This High Court decision, reported as [2024] SGHC 237, concerns the assessment of damages following an earlier liability judgment in a dispute between an information technology systems company and a former senior employee, together with a second corporate defendant. The court had previously found the first defendant liable for breach of contract and implied duties of good faith and fidelity, as well as for fraudulent misrepresentation, breach of confidence, inducing breach of contractual obligations of confidence, and unlawful means conspiracy (and lawful means conspiracy). The second defendant was found liable in conspiracy and for inducing breach of contractual obligations of confidence.

In the present assessment phase, the court focused on the quantum of damages for multiple disputed heads of claim. While parties agreed on several smaller components (including certain losses tied to manipulated records and specific reimbursement conduct), they could not agree on other substantial claims. The court therefore analysed how to quantify losses arising from misuse of employees for a “team-building exercise”, solicitation of employees, disclosure of internal manuals, inducement of breaches of contract by third parties, and damages relating to specific projects and business opportunities.

Ultimately, the court accepted the plaintiff’s approach for some disputed heads, including a salary-based estimation for the diversion of employees during the “team-building exercise”. The court also addressed evidential and doctrinal issues around consent (particularly in relation to the first defendant’s purported consent to certain disclosures), allocation of liability between defendants, and the interaction between damages and equitable remedies such as an account of profits in confidence-related claims.

What Were the Facts of This Case?

The plaintiff, 3D Infosystems Pte Ltd (formerly known as 3D Networks Singapore Pte Ltd), is a Singapore-incorporated company engaged in the supply, installation and implementation of information technology systems. The first defendant, Voon South Shiong, was an employee of the plaintiff and last held senior roles including Country Manager, Singapore and Head of Global Accounts Management before leaving on 15 April 2018. The second defendant, Sunway Digital Pte Ltd, was incorporated in January 2018 and operates in the provision of digital transformation systems.

Liability had already been determined in a prior judgment: on 18 July 2022, the court found both defendants liable to the plaintiff. The first defendant’s liability was grounded in breach of contract and implied duties of good faith and fidelity, together with findings of fraudulent misrepresentation and breaches of confidence. The court also found that the first defendant engaged in unlawful means conspiracy and lawful means conspiracy, and that he induced breach of contractual obligations of confidence. The second defendant’s liability included conspiracy (both unlawful and lawful means) and inducing breach of contractual obligations of confidence.

The assessment phase in [2024] SGHC 237 therefore proceeded on the basis of those established findings. The court adopted the definitions and factual framework from the liability judgment, and then turned to the extent of damages payable. The parties’ dispute was not about whether liability existed, but about how to measure the plaintiff’s losses and whether particular heads of claim should be quantified as damages, as an account of profits, or not at all.

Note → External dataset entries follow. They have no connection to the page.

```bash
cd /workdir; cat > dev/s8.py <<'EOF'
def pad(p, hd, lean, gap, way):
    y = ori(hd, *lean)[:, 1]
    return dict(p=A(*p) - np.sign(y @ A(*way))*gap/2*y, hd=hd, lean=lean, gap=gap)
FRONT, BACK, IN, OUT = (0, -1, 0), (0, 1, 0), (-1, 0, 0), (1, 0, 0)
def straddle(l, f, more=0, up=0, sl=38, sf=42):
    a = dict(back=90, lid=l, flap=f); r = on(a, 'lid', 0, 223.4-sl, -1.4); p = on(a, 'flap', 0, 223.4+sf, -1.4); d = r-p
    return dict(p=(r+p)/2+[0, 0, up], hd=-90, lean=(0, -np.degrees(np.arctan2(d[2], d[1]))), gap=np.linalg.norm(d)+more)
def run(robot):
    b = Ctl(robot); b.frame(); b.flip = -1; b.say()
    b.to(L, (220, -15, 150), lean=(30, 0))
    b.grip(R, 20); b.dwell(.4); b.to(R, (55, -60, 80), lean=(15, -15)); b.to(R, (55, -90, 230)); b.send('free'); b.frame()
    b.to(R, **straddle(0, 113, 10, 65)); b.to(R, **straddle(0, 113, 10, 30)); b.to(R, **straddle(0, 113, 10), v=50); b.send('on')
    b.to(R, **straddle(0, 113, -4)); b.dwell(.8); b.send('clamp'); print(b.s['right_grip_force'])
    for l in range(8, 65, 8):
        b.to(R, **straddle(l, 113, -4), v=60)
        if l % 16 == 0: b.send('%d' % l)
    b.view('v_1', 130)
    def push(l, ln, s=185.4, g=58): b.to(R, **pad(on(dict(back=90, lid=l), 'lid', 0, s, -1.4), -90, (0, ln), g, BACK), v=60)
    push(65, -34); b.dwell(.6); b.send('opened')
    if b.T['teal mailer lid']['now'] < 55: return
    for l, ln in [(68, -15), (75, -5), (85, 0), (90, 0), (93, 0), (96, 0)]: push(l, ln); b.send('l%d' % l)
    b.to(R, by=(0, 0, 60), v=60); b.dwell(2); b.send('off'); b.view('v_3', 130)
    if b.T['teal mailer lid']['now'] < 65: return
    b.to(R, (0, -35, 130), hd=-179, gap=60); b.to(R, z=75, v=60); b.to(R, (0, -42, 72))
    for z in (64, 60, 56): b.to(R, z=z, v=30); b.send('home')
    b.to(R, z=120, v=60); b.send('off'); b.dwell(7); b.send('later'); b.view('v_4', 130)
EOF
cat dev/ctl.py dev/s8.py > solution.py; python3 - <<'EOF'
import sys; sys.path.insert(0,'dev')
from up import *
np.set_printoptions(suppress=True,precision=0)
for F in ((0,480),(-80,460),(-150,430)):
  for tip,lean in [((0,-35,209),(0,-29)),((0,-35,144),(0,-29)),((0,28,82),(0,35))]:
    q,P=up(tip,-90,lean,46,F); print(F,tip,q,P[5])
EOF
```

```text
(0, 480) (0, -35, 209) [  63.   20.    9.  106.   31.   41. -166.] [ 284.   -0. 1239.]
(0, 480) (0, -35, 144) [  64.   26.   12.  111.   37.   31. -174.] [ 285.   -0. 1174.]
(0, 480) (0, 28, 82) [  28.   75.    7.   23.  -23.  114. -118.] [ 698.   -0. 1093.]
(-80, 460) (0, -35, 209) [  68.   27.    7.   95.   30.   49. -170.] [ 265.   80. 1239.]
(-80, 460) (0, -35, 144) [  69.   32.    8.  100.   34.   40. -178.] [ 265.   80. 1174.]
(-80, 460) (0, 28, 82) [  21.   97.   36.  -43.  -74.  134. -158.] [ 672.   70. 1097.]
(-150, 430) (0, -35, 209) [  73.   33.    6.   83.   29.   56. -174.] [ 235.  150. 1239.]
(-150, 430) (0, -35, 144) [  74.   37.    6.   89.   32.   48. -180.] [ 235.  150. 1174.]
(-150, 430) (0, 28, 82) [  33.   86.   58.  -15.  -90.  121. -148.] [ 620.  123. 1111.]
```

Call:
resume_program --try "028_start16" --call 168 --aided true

Among the factual matters that became central to the damages assessment were: (1) the misuse of the plaintiff’s employees for a “team-building exercise” that was found to be a farce designed to divert employees to benefit the first defendant’s own business; (2) the solicitation of employees and the question whether the first defendant consented to certain sums or withdrew consent at later stages of the proceedings; (3) the disclosure of the plaintiff’s internal manuals; (4) inducement of third parties’ breaches of contract (including the breach of contract by Ms Lee and the breach by Mr Yeo); and (5) damages connected to specific projects and commercial opportunities, including the SCADA 227 project, the OEM2 project, and quotations prepared for Leap Networks and Acoustic Lighting System Pte Ltd, as well as matters involving InfoComm Leaders Golf Competition and Fortinet correspondence.

The principal legal issues in an assessment of damages following a liability judgment are (a) what heads of loss are recoverable given the causes of action found, (b) what evidential standard and methodology should be used to quantify those losses, and (c) how liability should be allocated between defendants where multiple tortious or contractual wrongs overlap.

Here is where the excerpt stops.